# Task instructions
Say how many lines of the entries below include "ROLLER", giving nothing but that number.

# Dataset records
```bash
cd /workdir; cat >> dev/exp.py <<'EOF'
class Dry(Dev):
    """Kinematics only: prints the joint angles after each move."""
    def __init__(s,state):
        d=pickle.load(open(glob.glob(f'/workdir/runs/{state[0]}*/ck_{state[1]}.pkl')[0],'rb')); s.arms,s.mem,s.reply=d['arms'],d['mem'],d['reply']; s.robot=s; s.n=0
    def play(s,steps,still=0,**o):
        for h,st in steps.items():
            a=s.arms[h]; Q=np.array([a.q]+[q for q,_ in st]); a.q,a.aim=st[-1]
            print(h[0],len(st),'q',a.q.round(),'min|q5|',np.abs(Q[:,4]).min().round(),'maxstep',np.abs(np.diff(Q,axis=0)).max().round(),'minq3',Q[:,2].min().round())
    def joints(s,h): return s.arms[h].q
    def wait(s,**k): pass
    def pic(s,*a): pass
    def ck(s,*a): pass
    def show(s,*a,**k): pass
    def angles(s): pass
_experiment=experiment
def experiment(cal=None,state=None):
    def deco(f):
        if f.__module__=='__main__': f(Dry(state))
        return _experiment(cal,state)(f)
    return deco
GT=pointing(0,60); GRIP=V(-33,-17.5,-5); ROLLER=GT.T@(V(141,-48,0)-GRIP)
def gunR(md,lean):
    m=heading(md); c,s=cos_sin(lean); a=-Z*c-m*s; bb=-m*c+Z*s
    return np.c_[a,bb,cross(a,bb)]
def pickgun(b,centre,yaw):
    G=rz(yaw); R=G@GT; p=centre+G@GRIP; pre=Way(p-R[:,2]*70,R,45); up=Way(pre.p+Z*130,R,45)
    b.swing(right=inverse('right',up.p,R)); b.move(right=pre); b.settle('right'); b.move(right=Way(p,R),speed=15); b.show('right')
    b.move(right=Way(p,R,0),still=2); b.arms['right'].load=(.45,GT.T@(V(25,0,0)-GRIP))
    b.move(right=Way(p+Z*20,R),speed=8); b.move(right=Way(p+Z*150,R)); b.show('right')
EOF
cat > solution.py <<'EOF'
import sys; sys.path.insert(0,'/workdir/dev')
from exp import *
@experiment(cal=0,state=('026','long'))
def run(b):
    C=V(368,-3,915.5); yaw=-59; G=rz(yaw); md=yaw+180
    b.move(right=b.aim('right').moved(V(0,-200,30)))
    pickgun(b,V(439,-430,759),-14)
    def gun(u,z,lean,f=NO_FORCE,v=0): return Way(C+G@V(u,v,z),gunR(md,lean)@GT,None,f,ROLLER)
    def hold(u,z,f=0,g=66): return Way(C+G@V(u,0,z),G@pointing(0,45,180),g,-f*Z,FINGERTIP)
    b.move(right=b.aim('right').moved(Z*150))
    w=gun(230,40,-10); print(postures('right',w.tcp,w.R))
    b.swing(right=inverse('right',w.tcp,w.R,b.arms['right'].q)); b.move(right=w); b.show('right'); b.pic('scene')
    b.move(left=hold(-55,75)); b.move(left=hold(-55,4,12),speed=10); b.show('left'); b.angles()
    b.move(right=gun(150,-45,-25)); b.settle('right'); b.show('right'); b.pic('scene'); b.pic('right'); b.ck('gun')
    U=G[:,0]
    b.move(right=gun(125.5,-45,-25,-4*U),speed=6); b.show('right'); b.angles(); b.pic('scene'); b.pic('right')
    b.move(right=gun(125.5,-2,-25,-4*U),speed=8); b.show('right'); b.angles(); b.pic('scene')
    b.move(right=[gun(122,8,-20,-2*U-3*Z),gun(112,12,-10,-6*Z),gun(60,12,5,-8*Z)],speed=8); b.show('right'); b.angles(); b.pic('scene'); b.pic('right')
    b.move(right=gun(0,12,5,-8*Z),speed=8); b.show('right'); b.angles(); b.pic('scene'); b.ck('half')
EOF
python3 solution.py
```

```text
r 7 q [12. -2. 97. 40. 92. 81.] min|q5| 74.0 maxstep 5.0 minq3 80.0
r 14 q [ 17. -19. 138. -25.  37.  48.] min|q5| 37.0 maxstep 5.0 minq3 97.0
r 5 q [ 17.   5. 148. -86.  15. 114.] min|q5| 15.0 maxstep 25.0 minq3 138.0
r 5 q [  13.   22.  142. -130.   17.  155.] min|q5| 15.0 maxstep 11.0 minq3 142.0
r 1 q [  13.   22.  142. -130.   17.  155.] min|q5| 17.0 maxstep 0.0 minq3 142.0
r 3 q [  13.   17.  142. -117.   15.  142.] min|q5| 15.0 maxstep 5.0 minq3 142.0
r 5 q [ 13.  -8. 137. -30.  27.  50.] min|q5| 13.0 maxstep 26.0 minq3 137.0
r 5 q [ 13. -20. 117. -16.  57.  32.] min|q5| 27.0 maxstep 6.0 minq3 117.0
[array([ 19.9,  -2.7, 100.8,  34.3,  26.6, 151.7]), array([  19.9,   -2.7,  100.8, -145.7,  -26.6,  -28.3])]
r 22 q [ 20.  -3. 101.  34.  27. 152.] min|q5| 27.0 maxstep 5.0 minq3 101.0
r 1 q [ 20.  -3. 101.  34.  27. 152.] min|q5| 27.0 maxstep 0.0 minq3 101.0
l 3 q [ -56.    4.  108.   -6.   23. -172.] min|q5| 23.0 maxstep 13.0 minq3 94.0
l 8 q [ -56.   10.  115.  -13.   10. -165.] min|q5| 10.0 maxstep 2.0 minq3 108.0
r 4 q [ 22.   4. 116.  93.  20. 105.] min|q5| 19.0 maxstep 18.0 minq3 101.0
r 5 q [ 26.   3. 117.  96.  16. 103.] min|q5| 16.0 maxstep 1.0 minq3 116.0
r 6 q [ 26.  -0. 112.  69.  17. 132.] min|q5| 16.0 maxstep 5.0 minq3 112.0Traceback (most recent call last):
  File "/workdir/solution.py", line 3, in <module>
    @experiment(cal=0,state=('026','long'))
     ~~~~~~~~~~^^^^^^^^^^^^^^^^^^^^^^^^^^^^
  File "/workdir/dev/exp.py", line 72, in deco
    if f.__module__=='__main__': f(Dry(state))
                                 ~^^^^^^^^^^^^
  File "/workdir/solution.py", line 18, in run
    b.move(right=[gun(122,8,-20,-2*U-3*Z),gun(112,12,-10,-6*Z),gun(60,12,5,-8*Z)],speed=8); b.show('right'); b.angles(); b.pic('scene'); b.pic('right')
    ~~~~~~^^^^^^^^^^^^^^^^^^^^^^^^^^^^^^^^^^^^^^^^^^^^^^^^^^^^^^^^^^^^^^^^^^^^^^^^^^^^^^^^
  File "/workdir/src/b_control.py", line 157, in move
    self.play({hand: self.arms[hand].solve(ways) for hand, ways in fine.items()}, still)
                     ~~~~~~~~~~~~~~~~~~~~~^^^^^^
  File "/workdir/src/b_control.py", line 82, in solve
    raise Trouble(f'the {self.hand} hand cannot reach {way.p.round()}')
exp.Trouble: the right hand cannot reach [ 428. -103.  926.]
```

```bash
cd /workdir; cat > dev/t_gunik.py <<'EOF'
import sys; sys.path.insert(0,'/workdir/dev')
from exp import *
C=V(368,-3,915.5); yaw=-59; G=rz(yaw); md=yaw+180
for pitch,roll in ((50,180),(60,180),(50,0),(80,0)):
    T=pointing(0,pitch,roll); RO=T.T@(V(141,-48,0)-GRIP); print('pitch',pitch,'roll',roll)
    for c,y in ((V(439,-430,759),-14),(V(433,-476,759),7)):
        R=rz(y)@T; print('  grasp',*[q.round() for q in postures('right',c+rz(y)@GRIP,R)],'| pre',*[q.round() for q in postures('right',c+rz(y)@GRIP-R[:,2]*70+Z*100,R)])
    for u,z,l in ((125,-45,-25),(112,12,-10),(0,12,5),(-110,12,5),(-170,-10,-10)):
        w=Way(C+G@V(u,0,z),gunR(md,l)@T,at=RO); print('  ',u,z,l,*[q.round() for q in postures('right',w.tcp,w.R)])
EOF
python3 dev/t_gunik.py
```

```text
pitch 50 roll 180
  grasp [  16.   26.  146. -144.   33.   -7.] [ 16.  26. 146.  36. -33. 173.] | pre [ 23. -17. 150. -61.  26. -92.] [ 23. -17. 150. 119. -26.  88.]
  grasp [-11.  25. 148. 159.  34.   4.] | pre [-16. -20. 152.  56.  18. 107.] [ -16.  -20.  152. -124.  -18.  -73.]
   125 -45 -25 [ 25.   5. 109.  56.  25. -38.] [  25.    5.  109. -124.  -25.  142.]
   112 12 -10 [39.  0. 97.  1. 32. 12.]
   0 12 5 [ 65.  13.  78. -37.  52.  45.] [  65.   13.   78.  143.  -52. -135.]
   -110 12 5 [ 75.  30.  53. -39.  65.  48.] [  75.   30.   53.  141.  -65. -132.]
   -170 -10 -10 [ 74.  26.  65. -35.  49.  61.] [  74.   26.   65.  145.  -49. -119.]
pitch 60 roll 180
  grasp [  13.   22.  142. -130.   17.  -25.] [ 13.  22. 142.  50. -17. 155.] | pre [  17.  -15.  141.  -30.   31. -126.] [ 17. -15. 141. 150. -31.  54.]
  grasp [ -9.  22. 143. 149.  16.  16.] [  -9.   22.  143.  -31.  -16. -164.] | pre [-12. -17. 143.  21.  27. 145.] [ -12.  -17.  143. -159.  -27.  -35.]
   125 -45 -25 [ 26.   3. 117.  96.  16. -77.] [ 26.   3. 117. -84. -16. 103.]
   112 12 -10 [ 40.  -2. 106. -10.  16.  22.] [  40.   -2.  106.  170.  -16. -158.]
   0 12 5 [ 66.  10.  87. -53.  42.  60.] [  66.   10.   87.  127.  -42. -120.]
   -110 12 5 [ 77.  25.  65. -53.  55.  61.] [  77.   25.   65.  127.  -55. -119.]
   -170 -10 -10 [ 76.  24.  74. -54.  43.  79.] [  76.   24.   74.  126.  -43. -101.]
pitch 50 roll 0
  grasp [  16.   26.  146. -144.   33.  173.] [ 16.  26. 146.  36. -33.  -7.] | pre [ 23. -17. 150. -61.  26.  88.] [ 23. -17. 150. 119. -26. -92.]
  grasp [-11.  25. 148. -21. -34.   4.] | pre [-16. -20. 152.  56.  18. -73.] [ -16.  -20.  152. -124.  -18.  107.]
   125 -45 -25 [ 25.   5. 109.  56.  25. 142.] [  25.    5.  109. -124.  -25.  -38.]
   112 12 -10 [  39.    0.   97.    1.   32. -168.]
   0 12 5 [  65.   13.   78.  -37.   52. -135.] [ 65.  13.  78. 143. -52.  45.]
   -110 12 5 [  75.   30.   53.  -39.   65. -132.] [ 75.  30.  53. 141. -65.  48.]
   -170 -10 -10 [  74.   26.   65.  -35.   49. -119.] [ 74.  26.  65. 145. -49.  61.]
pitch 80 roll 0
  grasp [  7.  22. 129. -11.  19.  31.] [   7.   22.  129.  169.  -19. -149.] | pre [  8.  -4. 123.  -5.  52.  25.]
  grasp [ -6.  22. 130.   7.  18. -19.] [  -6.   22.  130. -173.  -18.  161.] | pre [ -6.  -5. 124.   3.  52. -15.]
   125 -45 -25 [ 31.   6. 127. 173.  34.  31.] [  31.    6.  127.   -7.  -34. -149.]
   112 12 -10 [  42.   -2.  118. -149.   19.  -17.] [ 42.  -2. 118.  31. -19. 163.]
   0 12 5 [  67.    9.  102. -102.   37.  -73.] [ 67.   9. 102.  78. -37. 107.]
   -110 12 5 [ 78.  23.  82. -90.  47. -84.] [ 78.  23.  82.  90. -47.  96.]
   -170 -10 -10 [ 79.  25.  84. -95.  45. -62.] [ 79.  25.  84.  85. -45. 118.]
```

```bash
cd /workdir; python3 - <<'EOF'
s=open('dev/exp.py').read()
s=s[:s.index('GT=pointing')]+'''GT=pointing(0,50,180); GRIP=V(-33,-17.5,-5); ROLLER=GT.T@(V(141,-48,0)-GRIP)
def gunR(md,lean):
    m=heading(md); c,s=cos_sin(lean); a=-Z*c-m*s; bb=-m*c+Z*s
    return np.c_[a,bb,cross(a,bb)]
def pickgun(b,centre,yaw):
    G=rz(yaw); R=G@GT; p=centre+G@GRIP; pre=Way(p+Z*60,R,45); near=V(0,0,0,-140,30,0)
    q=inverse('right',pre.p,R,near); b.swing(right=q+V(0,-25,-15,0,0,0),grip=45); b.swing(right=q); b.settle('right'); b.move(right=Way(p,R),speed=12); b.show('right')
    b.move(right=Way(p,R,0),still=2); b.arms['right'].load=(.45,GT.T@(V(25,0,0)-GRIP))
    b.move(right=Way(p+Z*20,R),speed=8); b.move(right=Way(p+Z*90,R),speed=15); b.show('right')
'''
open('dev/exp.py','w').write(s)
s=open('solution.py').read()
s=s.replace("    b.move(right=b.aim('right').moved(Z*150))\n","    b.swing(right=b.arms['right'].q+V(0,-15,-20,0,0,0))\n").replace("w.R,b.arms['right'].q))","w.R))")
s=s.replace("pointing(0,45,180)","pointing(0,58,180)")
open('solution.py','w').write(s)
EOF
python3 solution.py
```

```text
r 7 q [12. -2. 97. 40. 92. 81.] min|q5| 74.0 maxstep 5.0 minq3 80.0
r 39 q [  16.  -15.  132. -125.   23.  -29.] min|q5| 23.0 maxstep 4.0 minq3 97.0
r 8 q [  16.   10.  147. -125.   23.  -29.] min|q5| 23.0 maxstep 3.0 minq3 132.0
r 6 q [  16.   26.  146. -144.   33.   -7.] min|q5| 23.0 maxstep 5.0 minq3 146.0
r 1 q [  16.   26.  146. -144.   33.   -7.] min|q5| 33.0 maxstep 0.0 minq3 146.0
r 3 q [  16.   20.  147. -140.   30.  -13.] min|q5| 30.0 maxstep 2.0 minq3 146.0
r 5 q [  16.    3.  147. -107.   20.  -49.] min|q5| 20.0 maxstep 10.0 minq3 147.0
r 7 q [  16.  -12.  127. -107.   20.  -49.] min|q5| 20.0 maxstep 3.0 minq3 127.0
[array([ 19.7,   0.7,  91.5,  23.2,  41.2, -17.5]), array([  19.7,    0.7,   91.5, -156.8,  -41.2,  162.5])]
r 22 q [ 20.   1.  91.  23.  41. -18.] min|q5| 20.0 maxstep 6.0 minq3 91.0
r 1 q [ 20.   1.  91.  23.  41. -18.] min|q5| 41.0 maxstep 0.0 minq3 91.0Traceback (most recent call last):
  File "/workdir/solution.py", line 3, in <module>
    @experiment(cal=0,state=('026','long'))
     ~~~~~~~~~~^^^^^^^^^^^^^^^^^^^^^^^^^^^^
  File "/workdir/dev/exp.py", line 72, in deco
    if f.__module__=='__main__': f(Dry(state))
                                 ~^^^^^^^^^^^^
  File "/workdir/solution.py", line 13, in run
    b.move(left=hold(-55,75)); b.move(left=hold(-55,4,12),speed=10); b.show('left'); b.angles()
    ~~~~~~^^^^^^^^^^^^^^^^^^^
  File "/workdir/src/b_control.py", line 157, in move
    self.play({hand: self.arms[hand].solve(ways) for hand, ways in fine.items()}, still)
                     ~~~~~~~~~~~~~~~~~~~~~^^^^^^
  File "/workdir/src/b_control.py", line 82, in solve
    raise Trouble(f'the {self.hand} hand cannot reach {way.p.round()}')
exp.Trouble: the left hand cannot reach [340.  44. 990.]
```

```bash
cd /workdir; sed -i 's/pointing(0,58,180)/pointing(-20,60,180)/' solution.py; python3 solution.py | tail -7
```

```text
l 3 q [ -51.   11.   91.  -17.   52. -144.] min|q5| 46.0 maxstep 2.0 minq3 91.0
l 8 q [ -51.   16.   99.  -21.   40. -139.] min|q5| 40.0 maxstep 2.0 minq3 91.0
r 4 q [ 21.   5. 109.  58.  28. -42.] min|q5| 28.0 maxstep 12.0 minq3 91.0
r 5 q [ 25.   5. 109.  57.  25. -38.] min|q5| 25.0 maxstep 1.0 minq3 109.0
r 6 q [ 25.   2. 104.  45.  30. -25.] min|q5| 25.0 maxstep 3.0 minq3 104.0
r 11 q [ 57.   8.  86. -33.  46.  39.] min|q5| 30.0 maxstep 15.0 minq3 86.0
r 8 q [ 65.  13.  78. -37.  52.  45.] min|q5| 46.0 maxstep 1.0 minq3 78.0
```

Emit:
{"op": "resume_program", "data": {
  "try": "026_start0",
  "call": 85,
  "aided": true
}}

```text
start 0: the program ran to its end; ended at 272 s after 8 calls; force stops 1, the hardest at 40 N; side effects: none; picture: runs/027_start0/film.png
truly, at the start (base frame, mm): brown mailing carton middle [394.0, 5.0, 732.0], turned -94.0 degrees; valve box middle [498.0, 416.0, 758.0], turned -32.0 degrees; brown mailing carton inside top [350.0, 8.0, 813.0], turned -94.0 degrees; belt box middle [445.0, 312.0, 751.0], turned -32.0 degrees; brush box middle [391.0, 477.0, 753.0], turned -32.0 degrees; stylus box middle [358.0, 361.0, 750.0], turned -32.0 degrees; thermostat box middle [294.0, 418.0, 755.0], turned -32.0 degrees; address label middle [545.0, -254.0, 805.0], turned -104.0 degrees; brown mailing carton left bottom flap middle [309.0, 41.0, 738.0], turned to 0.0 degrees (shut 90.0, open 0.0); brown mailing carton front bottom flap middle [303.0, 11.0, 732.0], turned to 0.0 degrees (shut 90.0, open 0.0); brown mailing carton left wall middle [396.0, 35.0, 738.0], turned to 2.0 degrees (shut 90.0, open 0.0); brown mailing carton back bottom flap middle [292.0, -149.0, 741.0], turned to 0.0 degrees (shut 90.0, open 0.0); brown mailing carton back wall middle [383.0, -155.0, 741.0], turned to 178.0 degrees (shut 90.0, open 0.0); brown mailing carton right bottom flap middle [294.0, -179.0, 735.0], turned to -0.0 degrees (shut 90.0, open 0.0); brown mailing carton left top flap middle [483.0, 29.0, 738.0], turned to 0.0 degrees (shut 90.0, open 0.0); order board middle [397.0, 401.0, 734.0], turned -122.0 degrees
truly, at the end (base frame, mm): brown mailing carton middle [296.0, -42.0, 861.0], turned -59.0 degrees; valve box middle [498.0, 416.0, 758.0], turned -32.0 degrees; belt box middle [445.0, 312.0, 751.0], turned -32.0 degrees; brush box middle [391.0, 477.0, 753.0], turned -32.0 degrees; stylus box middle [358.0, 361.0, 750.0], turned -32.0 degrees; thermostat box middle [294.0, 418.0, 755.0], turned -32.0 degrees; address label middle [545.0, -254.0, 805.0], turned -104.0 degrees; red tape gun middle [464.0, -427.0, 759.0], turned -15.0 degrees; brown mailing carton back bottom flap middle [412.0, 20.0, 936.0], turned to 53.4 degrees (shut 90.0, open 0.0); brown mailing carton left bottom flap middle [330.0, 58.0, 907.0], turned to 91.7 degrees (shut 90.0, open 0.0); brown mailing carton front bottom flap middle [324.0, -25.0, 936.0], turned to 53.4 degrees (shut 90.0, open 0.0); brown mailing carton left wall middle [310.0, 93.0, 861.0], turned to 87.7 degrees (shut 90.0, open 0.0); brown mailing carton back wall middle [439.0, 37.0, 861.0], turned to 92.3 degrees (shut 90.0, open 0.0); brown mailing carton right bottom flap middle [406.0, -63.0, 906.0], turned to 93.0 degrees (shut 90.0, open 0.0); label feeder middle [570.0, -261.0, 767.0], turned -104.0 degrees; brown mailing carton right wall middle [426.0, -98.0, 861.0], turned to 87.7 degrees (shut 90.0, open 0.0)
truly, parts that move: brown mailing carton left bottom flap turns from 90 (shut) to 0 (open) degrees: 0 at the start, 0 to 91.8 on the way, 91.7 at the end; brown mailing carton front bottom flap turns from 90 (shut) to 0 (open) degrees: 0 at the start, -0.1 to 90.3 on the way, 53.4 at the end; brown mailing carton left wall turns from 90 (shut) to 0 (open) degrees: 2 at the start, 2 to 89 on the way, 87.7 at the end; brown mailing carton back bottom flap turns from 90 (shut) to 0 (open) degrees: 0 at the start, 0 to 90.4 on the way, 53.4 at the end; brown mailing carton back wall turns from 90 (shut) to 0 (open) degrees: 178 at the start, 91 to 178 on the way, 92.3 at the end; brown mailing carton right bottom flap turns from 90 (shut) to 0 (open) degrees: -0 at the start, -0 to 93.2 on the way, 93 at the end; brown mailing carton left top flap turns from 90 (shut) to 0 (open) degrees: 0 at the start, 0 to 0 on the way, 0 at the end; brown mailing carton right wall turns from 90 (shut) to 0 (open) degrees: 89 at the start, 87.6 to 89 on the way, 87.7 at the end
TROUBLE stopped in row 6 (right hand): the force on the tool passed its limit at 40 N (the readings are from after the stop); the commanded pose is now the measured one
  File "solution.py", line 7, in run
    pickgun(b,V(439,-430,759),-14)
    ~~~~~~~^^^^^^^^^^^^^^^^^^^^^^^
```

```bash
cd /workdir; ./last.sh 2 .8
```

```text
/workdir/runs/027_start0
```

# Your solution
3